Is There a Conservative Case for Opposing Cuts to Social Security and Medicare Benefits?

This week from Rasmussen:

Republicans hold a 10-point edge when it comes to voter trust on Social Security-related issues, 46% to 36%, up from a virtual tie last month.


That has to be pretty disturbing to Democratic strategists. If their Party is not even trusted to defend their most cherished and celebrated legislative achievement, what can they win on?

But it also raises the question of why? Republicans are not known as fans of big government social programs, and Social Security is the biggest of them all. Why would voters trust Republicans more than Democrats on this of all things?

And what should Republicans do with this trust?
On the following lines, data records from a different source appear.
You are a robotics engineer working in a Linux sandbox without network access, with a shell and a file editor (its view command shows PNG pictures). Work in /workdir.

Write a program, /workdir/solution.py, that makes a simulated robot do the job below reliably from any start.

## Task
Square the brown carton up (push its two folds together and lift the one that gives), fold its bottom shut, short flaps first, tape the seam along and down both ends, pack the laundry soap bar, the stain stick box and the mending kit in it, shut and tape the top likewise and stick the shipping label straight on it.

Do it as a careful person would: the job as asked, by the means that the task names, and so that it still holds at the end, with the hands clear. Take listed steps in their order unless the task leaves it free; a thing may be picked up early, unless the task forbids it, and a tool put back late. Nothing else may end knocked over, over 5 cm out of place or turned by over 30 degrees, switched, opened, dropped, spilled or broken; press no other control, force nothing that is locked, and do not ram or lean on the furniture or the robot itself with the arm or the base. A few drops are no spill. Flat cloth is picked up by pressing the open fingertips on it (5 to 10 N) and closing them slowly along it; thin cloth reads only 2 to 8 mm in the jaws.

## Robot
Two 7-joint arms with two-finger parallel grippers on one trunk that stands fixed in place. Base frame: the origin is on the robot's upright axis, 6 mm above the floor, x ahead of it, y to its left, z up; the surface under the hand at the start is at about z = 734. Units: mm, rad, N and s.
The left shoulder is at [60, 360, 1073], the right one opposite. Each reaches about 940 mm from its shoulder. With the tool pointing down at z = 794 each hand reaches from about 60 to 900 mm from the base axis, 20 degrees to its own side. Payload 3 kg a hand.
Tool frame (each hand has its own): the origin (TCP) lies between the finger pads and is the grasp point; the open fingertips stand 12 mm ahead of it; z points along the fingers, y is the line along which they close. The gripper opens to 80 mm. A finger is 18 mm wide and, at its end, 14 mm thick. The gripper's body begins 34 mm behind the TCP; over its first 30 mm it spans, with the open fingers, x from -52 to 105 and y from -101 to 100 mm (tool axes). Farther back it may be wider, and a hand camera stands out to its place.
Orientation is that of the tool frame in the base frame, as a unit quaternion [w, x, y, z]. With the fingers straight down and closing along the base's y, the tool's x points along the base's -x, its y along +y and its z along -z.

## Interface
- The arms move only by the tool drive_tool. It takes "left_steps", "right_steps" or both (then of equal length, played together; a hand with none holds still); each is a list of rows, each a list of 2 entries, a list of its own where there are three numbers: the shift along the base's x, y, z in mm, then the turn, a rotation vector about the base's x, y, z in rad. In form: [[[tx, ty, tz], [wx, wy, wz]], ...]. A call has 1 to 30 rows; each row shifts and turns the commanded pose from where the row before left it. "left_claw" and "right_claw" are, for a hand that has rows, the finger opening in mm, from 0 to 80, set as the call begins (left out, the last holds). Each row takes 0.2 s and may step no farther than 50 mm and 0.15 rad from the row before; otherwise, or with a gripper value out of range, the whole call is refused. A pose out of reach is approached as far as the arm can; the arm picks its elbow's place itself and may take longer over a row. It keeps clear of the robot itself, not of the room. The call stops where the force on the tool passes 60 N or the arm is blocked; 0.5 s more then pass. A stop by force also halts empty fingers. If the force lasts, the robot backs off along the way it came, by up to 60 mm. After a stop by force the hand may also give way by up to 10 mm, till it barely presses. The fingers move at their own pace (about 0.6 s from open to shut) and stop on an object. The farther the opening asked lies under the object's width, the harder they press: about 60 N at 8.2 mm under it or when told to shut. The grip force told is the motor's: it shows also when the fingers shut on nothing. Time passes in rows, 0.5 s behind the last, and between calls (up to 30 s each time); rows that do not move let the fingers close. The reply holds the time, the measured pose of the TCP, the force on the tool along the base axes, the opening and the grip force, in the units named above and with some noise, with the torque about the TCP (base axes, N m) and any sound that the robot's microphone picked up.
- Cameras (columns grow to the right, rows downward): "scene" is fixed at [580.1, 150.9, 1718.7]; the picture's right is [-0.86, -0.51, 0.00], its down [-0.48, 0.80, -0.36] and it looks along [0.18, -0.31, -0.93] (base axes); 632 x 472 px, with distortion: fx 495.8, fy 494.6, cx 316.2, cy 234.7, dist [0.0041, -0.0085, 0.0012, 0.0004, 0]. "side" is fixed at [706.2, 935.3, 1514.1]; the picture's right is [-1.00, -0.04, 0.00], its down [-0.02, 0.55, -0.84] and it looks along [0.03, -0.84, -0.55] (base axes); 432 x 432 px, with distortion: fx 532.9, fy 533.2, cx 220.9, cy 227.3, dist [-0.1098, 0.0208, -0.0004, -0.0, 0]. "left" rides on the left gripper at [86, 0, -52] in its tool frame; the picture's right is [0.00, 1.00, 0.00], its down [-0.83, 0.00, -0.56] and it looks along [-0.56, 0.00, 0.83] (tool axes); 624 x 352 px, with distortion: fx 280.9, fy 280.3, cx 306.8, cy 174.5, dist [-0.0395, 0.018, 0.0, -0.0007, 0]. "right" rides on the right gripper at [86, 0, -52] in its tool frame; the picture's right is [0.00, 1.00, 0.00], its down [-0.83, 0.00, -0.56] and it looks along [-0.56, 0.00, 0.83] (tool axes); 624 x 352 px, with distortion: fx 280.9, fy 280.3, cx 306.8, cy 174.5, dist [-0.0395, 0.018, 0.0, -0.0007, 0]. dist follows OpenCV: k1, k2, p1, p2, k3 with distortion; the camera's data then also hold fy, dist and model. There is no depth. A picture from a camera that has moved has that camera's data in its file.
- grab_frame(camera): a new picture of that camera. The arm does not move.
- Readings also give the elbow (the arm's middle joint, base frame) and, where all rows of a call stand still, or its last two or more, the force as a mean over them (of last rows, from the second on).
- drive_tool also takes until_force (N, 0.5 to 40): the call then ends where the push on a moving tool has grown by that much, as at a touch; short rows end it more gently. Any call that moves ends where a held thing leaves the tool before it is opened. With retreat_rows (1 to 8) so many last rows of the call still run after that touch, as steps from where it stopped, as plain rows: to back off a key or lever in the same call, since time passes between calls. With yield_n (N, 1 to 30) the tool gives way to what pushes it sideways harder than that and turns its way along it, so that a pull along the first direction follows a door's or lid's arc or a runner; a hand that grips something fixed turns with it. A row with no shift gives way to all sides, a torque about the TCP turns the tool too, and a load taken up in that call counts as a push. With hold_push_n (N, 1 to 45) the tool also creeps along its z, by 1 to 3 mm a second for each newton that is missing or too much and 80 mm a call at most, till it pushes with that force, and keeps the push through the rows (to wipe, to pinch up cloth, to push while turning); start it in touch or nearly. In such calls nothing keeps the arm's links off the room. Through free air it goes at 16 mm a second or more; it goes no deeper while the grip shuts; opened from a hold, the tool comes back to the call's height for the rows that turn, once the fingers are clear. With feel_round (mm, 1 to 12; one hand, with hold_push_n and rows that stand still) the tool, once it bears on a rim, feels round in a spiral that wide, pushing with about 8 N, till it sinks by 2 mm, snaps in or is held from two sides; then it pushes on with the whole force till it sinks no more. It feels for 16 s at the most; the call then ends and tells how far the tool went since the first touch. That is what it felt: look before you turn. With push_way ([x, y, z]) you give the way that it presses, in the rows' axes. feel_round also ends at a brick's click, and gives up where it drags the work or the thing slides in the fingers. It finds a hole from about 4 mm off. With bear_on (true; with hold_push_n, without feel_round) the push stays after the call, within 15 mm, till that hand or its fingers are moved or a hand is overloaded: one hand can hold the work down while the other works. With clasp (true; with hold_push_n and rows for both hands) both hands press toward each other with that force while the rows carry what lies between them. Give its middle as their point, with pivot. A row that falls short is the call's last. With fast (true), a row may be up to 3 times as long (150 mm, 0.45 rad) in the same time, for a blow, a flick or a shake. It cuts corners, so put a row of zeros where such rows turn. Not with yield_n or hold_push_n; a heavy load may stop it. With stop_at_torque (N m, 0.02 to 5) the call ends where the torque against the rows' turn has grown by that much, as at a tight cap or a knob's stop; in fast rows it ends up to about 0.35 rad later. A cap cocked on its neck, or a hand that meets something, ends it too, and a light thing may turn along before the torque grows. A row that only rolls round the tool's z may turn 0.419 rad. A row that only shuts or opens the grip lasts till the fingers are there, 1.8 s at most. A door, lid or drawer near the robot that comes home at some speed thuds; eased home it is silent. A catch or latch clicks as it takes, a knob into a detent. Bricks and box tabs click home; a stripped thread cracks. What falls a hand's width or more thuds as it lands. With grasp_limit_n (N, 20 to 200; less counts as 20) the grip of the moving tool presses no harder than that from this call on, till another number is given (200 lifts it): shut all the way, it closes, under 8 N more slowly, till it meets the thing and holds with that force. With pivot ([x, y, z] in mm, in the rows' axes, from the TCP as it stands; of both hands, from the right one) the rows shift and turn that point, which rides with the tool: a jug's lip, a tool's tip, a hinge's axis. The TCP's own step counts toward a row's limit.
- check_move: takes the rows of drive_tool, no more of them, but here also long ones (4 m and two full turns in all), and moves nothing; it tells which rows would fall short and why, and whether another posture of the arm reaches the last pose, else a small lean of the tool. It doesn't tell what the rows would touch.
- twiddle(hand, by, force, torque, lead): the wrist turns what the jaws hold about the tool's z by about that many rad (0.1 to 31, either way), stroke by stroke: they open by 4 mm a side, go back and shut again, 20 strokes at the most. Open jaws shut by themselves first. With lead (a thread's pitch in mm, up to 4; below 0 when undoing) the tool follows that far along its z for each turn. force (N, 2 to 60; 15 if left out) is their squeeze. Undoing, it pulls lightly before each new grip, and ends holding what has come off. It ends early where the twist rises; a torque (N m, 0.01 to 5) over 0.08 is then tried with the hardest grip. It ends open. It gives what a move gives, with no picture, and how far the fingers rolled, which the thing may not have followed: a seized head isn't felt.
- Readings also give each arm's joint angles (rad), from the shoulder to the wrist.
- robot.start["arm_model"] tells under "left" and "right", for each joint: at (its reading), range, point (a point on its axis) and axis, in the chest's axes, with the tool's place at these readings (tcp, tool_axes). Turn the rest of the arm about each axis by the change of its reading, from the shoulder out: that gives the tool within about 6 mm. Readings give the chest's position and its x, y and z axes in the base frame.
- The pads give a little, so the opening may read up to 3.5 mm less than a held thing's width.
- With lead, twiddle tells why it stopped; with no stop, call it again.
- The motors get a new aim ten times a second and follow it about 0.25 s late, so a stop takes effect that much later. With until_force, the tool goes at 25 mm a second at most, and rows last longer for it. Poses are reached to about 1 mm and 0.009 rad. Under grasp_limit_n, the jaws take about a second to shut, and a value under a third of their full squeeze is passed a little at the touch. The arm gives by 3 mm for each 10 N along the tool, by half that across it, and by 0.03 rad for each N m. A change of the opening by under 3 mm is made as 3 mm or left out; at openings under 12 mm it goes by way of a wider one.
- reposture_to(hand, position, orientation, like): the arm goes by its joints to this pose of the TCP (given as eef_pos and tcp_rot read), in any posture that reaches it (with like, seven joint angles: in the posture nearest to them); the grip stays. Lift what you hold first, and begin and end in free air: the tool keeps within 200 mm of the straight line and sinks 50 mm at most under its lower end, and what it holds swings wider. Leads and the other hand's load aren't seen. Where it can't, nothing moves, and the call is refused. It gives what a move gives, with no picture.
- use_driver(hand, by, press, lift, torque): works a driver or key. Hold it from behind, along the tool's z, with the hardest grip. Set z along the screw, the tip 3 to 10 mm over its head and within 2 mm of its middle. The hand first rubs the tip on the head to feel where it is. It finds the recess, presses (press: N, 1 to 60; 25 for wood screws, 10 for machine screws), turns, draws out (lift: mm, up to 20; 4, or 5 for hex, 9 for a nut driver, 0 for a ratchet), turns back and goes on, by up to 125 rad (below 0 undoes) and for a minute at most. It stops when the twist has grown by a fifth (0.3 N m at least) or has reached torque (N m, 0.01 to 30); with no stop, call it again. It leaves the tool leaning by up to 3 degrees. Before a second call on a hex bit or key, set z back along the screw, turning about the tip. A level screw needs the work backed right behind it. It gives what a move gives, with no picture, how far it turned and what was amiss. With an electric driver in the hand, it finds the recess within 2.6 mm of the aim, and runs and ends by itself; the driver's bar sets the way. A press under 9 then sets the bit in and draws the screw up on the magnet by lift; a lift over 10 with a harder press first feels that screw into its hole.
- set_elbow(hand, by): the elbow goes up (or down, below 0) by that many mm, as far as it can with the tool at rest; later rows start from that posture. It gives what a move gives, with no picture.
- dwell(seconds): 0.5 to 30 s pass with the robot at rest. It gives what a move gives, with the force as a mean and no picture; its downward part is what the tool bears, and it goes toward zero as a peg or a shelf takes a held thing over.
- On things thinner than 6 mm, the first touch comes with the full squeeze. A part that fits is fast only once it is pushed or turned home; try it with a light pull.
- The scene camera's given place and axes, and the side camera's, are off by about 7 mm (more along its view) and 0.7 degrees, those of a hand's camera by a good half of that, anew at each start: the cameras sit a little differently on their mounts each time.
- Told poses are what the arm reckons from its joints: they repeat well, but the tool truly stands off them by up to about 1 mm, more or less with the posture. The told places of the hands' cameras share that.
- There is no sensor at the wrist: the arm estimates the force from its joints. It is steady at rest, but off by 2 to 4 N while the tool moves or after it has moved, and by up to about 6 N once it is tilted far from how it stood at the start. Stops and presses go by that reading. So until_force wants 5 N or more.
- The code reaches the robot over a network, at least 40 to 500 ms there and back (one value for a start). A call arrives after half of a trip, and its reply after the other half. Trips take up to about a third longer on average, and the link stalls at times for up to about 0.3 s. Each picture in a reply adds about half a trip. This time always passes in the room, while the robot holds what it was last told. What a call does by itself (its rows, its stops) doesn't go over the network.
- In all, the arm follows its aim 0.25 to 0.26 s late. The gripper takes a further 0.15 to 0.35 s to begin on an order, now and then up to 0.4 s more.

Should we fritter it away because of our ideological predisposition against programs of this sort?

I would like to propose that conservatives and Republicans instead capitalize on this voter trust and step up to defend not these programs as a whole, or even in concept, but the benefits that have been earned by those who currently rely on them.

In their inception, Social Security and Medicare are not welfare programs. They are government-mandated retirement and health insurance programs. In my opinion, the contract that has been created between those who paid into those programs and the federal government should be considered as sacrosanct as any other contract. People worked their whole lives to earn, and the federal government owes, the benefits that they now enjoy.

The starting point for any proposed reform of these programs should be to make good on that contract. We should fulfill the promises made to current beneficiaries, and guarantee that every cent that has been taken out of the trust funds for the two programs to pay for other federal expenses will be paid back in full, with interest. Neither of these trust funds is upside down from an accounting perspective at present, and neither will be in the short-term. There is no reason that current beneficiaries cannot enjoy the benefits that they have earned.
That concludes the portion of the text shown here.